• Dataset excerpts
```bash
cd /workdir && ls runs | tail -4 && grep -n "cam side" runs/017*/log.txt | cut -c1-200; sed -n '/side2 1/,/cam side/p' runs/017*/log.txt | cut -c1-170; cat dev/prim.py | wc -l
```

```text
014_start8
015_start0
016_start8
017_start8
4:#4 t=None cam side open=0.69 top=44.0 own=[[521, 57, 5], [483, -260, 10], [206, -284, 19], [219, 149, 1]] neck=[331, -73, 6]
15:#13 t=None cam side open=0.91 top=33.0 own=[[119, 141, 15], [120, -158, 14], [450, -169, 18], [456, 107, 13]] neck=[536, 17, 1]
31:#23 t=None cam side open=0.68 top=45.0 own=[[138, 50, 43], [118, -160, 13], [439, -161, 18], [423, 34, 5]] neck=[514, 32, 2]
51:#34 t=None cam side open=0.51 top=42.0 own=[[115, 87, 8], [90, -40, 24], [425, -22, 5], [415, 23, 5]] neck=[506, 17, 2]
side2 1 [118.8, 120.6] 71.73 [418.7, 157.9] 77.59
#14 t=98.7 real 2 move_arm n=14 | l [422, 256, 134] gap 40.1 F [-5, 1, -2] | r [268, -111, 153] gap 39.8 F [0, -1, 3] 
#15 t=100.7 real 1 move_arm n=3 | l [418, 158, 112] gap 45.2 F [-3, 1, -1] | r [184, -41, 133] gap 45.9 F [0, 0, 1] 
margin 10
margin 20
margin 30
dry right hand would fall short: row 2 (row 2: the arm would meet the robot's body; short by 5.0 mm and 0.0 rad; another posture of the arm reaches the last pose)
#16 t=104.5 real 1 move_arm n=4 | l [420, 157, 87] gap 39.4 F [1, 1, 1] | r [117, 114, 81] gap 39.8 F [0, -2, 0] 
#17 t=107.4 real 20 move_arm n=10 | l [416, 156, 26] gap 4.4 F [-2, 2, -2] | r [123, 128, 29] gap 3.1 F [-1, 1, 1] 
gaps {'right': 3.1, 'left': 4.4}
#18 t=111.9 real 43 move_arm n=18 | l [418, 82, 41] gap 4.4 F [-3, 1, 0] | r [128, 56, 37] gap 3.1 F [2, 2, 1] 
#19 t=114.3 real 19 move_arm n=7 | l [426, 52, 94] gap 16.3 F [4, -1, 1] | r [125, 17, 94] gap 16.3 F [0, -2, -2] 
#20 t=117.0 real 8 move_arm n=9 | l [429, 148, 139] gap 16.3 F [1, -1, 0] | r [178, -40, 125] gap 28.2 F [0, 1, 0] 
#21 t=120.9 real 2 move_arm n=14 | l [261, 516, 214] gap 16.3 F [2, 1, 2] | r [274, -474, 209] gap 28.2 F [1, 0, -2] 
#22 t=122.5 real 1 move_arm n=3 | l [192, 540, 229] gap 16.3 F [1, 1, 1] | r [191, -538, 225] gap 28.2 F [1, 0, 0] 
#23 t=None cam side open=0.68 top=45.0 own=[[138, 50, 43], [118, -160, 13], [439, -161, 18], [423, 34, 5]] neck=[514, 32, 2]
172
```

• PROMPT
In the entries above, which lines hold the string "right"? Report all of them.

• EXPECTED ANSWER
dry right hand would fall short: row 2 (row 2: the arm would meet the robot's body; short by 5.0 mm and 0.0 rad; another posture of the arm reaches the last pose)
gaps {'right': 3.1, 'left': 4.4}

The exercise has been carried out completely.